Na verdade, como um coro bem afinado, eles acusaram-me de tudo e mais alguma coisa mas nem uma palavra sobre os motivos da minha intenção de sair do PE. 

Para eles é irrelevante que os deputados recebam mais de 18 mil euros mensais para representarem um país cujo salário mínimo é inferior a 500 euros; que só paguem impostos sobre um terço dessa remuneração e a uma taxa de 20%, enquanto as pessoas que os elegeram vivem esmagadas com impostos que lhes podem confiscar mais de 50% dos rendimentos do trabalho; que um simples mandato de cinco anos possa dar direito a uma pensão vitalícia de cerca de 1300 euros mensais quando os portugueses precisam de trabalhar várias décadas para obter uma pensão que nem sequer os sustenta na velhice. Para eles é insignificante que um eurodeputado disponha de mais de 21 mil euros mensais para contratar quem queira sem ter de justificar essas contratações, tenha todas as viagens suportadas pelo PE e disponha de Mercedes topo de gama e motorista para todas as deslocações (mesmo pessoais) que faça em Bruxelas ou em Estrasburgo. Nada disso os perturba. 

O que os incomoda — e muito — é o facto de um deputado recém-eleito se ter recusado a saborear em silêncio essas mordomias, as ter denunciado como inadmissíveis perante a pobreza do povo que representa e se preparar para regressar ao combate político em Portugal. 

Acusam-no de falta de coerência pois, para eles, quem não concorda com esses privilégios deveria demitir-se. O seu paradigma argumentativo é o mesmo que foi usado contra os comunistas que não repartiam os seus bens com os proletários ou não emigravam para a União Soviética que elogiavam. As categorias mentais são as mesmas. 

Eles não são como o idiota da fábula chinesa que, atávico, olhava para o dedo quando alguém apontava para a lua. Perante a denúncia de uma situação escandalosa eles, perfidamente, olham para o dedo que a indica, dizem que a unha está roída e logo diagnosticam os piores desvios morais e de carácter de quem a denunciou. Deve, realmente, ser insuportável ouvir publicamente o que tão empenhadamente se calava. 
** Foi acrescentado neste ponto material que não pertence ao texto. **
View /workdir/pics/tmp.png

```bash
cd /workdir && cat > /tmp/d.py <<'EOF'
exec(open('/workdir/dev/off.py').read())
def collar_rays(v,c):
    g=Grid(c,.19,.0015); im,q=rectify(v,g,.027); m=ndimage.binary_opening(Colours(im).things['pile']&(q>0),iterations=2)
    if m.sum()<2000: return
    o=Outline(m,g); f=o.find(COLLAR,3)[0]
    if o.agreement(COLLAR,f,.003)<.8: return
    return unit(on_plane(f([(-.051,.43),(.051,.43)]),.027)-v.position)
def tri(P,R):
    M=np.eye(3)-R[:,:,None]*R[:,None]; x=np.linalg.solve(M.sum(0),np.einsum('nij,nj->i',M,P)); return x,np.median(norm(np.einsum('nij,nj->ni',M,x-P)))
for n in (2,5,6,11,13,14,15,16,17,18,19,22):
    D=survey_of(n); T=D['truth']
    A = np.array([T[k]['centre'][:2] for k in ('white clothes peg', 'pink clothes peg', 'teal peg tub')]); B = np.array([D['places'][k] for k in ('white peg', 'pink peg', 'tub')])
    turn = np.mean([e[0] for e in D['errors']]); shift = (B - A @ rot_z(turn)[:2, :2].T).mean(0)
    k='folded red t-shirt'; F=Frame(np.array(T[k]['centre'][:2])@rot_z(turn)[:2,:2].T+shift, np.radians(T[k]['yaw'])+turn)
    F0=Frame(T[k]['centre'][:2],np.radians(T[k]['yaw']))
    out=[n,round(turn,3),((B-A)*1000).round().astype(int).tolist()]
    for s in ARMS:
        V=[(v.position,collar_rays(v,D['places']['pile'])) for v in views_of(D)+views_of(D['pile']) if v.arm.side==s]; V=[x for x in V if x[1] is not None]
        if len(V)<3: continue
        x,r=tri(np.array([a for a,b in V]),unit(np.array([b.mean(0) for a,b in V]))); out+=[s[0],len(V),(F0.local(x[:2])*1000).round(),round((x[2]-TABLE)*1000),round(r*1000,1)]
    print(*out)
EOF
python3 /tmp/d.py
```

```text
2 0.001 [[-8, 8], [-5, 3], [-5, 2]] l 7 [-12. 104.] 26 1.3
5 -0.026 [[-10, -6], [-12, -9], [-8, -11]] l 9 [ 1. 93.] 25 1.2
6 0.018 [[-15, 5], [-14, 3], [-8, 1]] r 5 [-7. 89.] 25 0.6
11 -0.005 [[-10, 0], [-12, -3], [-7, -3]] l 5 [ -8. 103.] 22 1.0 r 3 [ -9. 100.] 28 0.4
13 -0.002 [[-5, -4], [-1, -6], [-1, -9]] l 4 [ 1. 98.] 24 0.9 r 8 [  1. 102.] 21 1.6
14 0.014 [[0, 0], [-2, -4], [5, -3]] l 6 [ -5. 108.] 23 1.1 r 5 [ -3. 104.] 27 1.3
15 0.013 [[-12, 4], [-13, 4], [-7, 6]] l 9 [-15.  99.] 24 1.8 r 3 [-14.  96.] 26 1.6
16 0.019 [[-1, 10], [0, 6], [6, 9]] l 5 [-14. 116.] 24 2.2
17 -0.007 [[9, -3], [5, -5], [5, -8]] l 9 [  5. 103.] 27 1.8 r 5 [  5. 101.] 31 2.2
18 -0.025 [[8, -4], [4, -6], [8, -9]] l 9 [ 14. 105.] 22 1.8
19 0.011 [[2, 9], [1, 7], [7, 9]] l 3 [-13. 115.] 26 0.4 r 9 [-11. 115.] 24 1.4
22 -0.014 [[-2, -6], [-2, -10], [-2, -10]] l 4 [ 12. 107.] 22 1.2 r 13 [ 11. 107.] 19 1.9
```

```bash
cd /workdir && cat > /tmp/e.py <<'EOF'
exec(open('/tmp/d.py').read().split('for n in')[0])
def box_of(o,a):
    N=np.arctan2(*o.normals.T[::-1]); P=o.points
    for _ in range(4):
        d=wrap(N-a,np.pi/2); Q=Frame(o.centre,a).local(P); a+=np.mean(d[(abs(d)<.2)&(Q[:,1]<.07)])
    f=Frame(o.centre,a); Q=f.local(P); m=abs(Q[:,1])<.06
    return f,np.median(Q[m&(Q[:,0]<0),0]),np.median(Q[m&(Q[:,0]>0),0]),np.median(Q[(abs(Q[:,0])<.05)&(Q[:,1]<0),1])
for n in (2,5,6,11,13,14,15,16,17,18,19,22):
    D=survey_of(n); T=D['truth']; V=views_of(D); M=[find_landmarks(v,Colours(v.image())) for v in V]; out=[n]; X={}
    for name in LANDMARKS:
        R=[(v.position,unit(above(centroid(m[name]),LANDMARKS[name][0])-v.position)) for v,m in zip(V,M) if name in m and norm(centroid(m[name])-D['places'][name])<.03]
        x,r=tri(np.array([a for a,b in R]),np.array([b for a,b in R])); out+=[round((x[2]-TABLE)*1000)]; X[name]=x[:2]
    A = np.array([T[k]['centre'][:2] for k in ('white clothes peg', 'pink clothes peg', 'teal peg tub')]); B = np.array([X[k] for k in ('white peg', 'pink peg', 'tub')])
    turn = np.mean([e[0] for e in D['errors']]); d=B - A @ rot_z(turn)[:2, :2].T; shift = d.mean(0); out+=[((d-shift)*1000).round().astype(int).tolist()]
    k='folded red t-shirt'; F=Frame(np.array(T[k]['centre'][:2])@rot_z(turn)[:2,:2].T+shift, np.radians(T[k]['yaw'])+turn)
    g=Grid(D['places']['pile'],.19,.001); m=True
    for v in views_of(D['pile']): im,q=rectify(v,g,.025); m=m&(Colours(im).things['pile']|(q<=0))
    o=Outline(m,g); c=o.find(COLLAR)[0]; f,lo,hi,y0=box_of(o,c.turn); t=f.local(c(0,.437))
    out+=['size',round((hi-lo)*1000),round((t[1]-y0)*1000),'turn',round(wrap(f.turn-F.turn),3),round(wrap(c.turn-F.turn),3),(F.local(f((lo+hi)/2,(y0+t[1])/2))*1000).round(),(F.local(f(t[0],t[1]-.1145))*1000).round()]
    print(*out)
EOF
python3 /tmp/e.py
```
Eles não se incomodam que uma eurodeputada recém-eleita se preparasse para abandonar o lugar para ir para comissária da UE ou que um ministro tenha ido para administrador de uma empresa a quem, em nome do Estado, pagara milhões de euros por empreitadas de obras públicas ou que outro tenha ido presidir a uma empresa estrangeira cuja instalação em Portugal autorizara enquanto ministro ou que o presidente da principal entidade de supervisão bancária tenha sido diretor de um banco privado que usava o dinheiro dos seus depositantes para, através de offshores, comprar as suas próprias ações inflacionando-as para cotações que chegaram a ser mais de cem vezes superiores à atual ou que o BES tenha financiado congressos de magistrados do Ministério Público ou que dezenas de jornalistas tenham feito cruzeiros no iate do seu presidente. Eles não se preocupam nada com a corrupção que se generalizou no sistema político e mediático nem com a gigantesca teia de tráfico de influências que asfixia o Estado democrático. O que os incomoda é que alguém denuncie essa podridão até porque isso revela também a cumplicidade dos seus silêncios. 

Mas o que verdadeiramente atormenta essa choldraboldra de Fariseus e os que se escondem por trás dela é tão-só o mau exemplo de alguém que apareceu a fazer política recusando o que de melhor ela lhe podia dar em benefício exclusivo daquilo para que ela realmente existe: a Res Publica.